"La mayoría de los españoles, llamando atrevidamente españoles a todos los que nacieron en la España administrativa y constitucional, no desean la desarticulación del Estado que nos dejó Franco" [La negrita, claro está, es suya]. El parrafito merece análisis por lo mucho que resume y reúne.
Dejemos para el final la visión que Haro Tecglen tiene del Estado en que vivimos y atendamos a la primera noción: la mayoría de los españoles no desea que se desmantele. Lejos de mí cualquier tentación mayoritarista: he pactado con mis semejantes la convivencia bajo el gobierno de los representantes de todos, incluidos los míos, en la esperanza de que, en un equilibrio siempre inestable de individuos y partidos, de tanto en tanto encontraran curso algunos aspectos de mi propio proyecto de nación. La democracia no es el gobierno de la mayoría, sino el de los representantes de todos, que componen mayorías coyunturales para tomar decisiones que se reflejan en la política inmediata, y también en la estructura del Estado, con mayor o menos alcance.

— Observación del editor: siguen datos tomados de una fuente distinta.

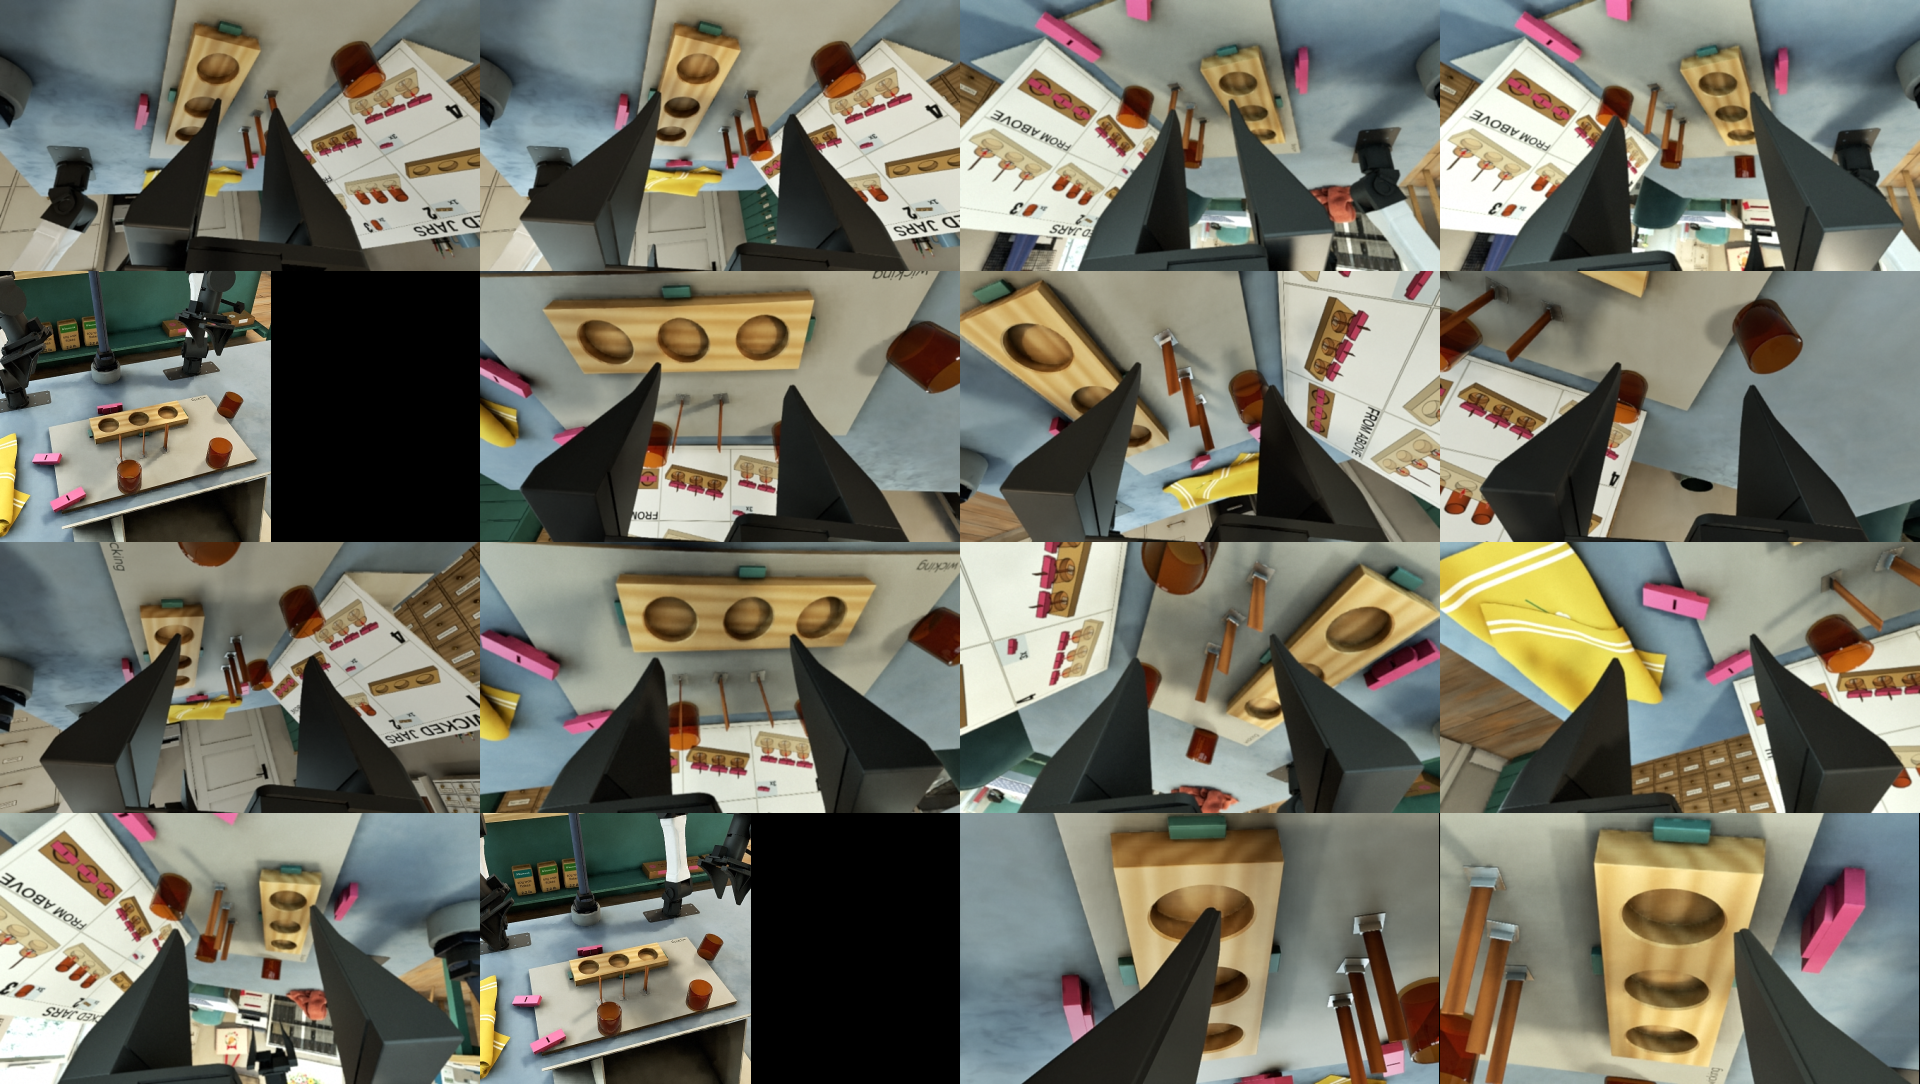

Ahora resulta que la mayoría de los españoles no desea la desarticulación del Estado. Tal vez debiéramos celebrar el reconocimiento de ese hecho, pero no podemos, porque esa mayoría de españoles no tiene derecho alguno frente a ciertas minorías, a las que pretenden, "atrevidamente", meter en su propio saco identitario. Esa mayoría, la de los españoles, se toma la indebida libertad de llamar "españoles", como si fueran iguales a ellos, a los vascos, a los catalanes, a los gallegos, a los andaluces, a los castellanos, a "todos los que nacieron en la España administrativa y constitucional". No en España, sino en una España apenas si administrativa y constitucional.
Imposible precisar si esos dos términos son, para el autor de la frase, sinónimos. Pero está claro que los ha puesto allí para certificar que España no es una nación, sino una estructura administrativa y un acuerdo constitucional. Nada menos. Porque naciones son las otras, las que tienen lengua y cultura propia, aunque hayan reformado la estructura administrativa para ponerla al servicio de sus manejos locales –hasta el punto de lograr que, en el caos general, el batir de alas de la mariposa de la mordida catalana devenga huracán en el Congreso de los Diputados y el palacio de la Moncloa– y aunque hayan contribuido a elaborar y suscrito la Constitución que ahora pretenden reformar y a la que constantemente manosean con la pretensión de envilecerla.

Y nos atrevemos todavía a llamar "españoles" a esos otros que no quieren serlo, que no quieren llamarse así, y que para llamarse de otra forma han empezado por negarnos a nosotros el nombre. Lo de uno es pura incorrección política, rayana en la subversión. Y lo peor es que no entendemos que no quieren llamarse así porque no quieren ser españoles y creen haber hallado la vía para llegar a ser otra cosa.
Hay algo aún más grave en esta persistencia nuestra en la herejía de no desear la desarticulación del Estado (español): además de relapsos, somos imbéciles y no hemos caído en la cuenta de que este Estado (español) dejó de ser el Estado (español) que Franco nos dejó atado y bien atado, a finales de 1975, aunque el paso de uno a otro Estado (español) no se haya formalizado, mediante acuerdos y tras referéndum, hasta finales de 1978. Y, como no nos hemos dado cuenta de eso, seguimos empeñados en la defensa del Estado (español) que nos dejó Franco. No hace falta exponer las premisas del silogismo que conduce a ello para concluir que somos franquistas.
La perversa idea de que catalanes y vascos en su conjunto perdieron la guerra, más allá de las ideologías y las conductas que llevaron a ello a cada uno, desemboca sin remedio en la noción de que cualquier cosa que se enfrente a sus reivindicaciones es, por naturaleza, franquista.

Primero se apartaron del nombre, de la palabra "España", resemantizándola y metiéndola en el baúl del franquismo. Después elevaron sus parcelas de poder local al rango de naciones y explicaron que convivían mal en el marco de un Estado porque esas naciones eran más históricas que otras y, pese a ser sus zonas las más desarrolladas de todas, habían sufrido mucho en el pasado, el remoto tanto como el próximo, y pedían reparación por ello. Tuvieron sobradísimas compensaciones, y recobraron, con la excusa de la modernización, derechos habidos y perdidos en guerras medievales.